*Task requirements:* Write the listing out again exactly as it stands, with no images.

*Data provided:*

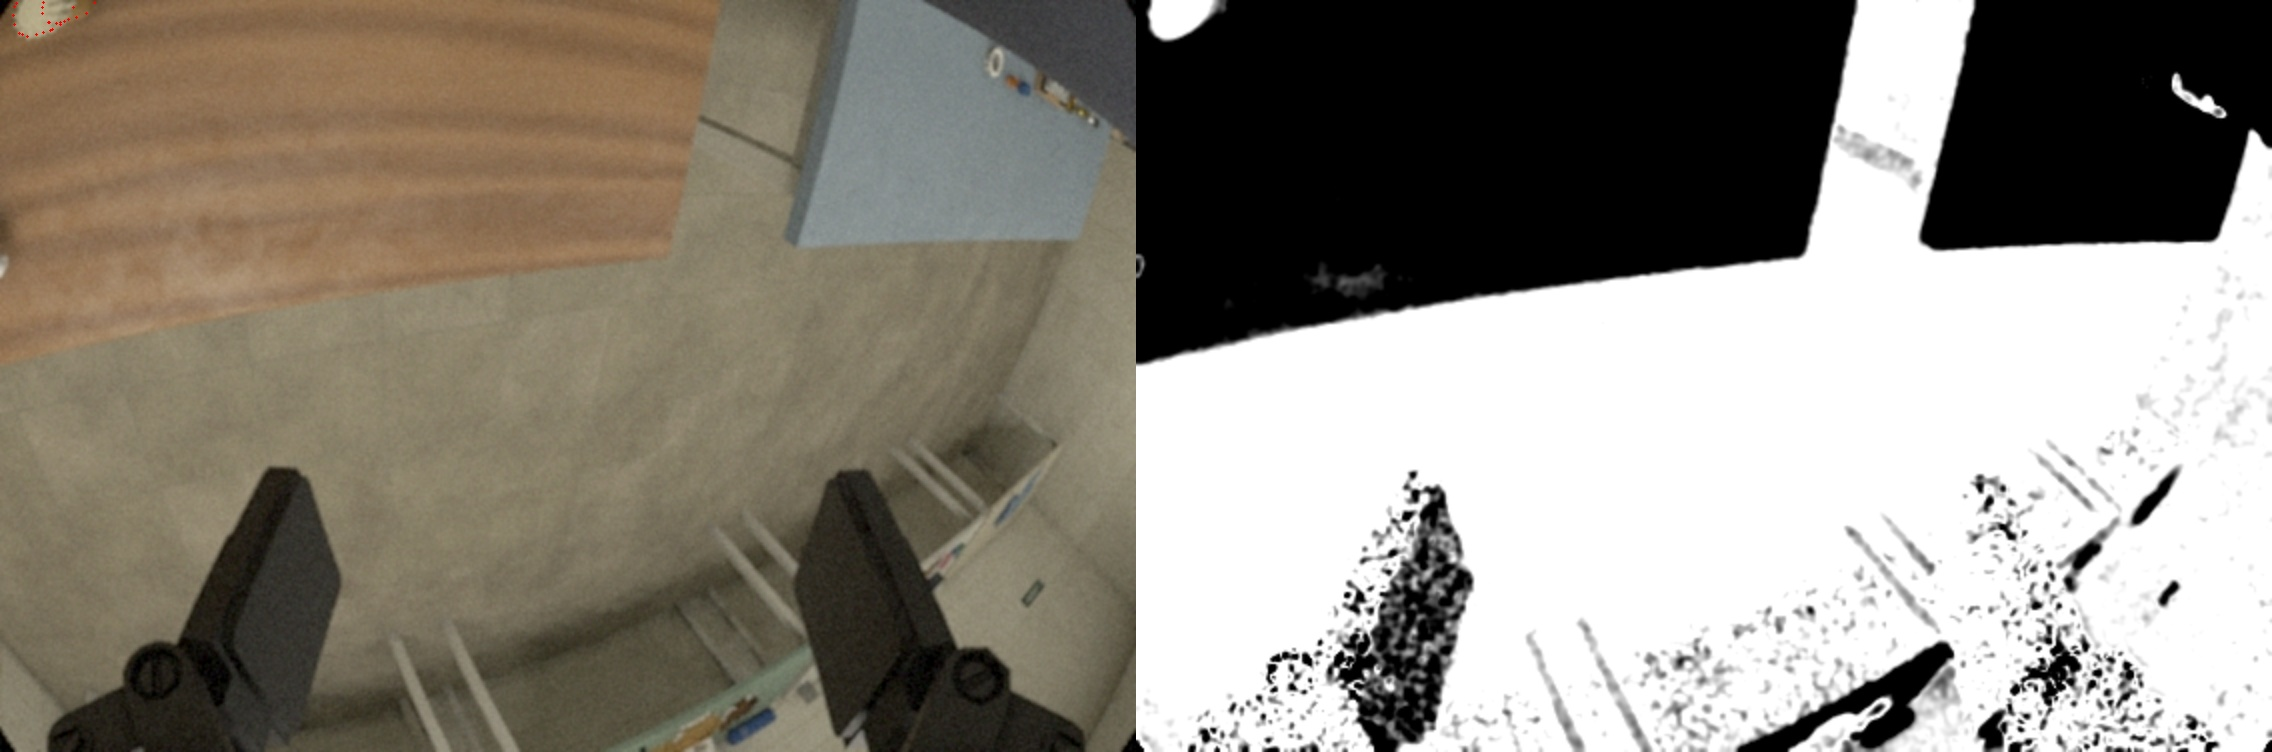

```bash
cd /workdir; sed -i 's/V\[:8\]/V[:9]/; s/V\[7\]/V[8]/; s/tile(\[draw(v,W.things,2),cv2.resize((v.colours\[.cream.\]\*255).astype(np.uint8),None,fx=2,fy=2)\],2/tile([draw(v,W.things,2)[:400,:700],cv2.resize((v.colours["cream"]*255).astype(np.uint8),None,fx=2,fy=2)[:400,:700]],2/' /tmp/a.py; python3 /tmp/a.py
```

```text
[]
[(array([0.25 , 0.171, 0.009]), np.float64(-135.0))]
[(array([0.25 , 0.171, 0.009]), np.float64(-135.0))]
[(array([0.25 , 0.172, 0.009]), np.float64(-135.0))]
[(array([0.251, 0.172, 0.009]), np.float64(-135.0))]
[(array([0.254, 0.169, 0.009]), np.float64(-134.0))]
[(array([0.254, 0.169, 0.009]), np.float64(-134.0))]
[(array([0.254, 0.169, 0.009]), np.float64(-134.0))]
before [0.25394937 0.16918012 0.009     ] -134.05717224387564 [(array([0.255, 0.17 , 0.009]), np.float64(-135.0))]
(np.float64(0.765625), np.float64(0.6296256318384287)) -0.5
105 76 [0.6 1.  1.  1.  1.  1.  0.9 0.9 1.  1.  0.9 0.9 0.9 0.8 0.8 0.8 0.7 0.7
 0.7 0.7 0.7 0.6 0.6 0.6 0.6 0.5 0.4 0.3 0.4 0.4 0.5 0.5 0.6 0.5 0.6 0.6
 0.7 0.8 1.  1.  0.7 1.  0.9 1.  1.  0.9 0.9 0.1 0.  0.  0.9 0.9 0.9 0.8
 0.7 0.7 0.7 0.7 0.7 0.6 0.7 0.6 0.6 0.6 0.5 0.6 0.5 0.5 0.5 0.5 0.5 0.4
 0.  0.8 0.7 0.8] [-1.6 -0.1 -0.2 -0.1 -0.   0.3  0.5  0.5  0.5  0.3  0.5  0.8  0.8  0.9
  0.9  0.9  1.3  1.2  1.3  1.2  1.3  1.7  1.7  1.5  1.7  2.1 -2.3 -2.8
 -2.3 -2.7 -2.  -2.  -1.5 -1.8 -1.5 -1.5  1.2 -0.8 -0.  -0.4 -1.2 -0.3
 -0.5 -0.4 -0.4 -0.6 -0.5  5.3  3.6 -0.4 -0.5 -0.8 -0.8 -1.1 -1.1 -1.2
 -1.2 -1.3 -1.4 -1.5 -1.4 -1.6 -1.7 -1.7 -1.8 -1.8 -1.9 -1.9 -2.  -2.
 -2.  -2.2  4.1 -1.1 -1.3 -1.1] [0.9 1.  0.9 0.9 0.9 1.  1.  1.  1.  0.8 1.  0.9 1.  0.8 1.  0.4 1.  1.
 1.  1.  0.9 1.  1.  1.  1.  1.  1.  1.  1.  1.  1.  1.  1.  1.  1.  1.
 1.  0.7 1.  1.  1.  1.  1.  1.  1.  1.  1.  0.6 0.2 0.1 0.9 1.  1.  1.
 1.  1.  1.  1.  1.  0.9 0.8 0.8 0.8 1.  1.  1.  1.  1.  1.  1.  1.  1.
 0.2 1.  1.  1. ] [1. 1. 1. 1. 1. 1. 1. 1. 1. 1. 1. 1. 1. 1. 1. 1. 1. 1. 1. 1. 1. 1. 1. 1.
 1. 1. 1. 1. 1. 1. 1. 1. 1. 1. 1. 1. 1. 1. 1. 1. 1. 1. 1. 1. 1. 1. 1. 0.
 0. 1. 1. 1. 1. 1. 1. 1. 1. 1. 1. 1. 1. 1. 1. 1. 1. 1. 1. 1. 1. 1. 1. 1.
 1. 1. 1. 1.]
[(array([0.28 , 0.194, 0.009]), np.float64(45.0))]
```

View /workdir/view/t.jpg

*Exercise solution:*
```bash
cd /workdir; sed -i 's/V\[:8\]/V[:9]/; s/V\[7\]/V[8]/; s/tile(\[draw(v,W.things,2),cv2.resize((v.colours\[.cream.\]\*255).astype(np.uint8),None,fx=2,fy=2)\],2/tile([draw(v,W.things,2)[:400,:700],cv2.resize((v.colours["cream"]*255).astype(np.uint8),None,fx=2,fy=2)[:400,:700]],2/' /tmp/a.py; python3 /tmp/a.py
```

```text
[]
[(array([0.25 , 0.171, 0.009]), np.float64(-135.0))]
[(array([0.25 , 0.171, 0.009]), np.float64(-135.0))]
[(array([0.25 , 0.172, 0.009]), np.float64(-135.0))]
[(array([0.251, 0.172, 0.009]), np.float64(-135.0))]
[(array([0.254, 0.169, 0.009]), np.float64(-134.0))]
[(array([0.254, 0.169, 0.009]), np.float64(-134.0))]
[(array([0.254, 0.169, 0.009]), np.float64(-134.0))]
before [0.25394937 0.16918012 0.009     ] -134.05717224387564 [(array([0.255, 0.17 , 0.009]), np.float64(-135.0))]
(np.float64(0.765625), np.float64(0.6296256318384287)) -0.5
105 76 [0.6 1.  1.  1.  1.  1.  0.9 0.9 1.  1.  0.9 0.9 0.9 0.8 0.8 0.8 0.7 0.7
 0.7 0.7 0.7 0.6 0.6 0.6 0.6 0.5 0.4 0.3 0.4 0.4 0.5 0.5 0.6 0.5 0.6 0.6
 0.7 0.8 1.  1.  0.7 1.  0.9 1.  1.  0.9 0.9 0.1 0.  0.  0.9 0.9 0.9 0.8
 0.7 0.7 0.7 0.7 0.7 0.6 0.7 0.6 0.6 0.6 0.5 0.6 0.5 0.5 0.5 0.5 0.5 0.4
 0.  0.8 0.7 0.8] [-1.6 -0.1 -0.2 -0.1 -0.   0.3  0.5  0.5  0.5  0.3  0.5  0.8  0.8  0.9
  0.9  0.9  1.3  1.2  1.3  1.2  1.3  1.7  1.7  1.5  1.7  2.1 -2.3 -2.8
 -2.3 -2.7 -2.  -2.  -1.5 -1.8 -1.5 -1.5  1.2 -0.8 -0.  -0.4 -1.2 -0.3
 -0.5 -0.4 -0.4 -0.6 -0.5  5.3  3.6 -0.4 -0.5 -0.8 -0.8 -1.1 -1.1 -1.2
 -1.2 -1.3 -1.4 -1.5 -1.4 -1.6 -1.7 -1.7 -1.8 -1.8 -1.9 -1.9 -2.  -2.
 -2.  -2.2  4.1 -1.1 -1.3 -1.1] [0.9 1.  0.9 0.9 0.9 1.  1.  1.  1.  0.8 1.  0.9 1.  0.8 1.  0.4 1.  1.
 1.  1.  0.9 1.  1.  1.  1.  1.  1.  1.  1.  1.  1.  1.  1.  1.  1.  1.
 1.  0.7 1.  1.  1.  1.  1.  1.  1.  1.  1.  0.6 0.2 0.1 0.9 1.  1.  1.
 1.  1.  1.  1.  1.  0.9 0.8 0.8 0.8 1.  1.  1.  1.  1.  1.  1.  1.  1.
 0.2 1.  1.  1. ] [1. 1. 1. 1. 1. 1. 1. 1. 1. 1. 1. 1. 1. 1. 1. 1. 1. 1. 1. 1. 1. 1. 1. 1.
 1. 1. 1. 1. 1. 1. 1. 1. 1. 1. 1. 1. 1. 1. 1. 1. 1. 1. 1. 1. 1. 1. 1. 0.
 0. 1. 1. 1. 1. 1. 1. 1. 1. 1. 1. 1. 1. 1. 1. 1. 1. 1. 1. 1. 1. 1. 1. 1.
 1. 1. 1. 1.]
[(array([0.28 , 0.194, 0.009]), np.float64(45.0))]
```

View /workdir/view/t.jpg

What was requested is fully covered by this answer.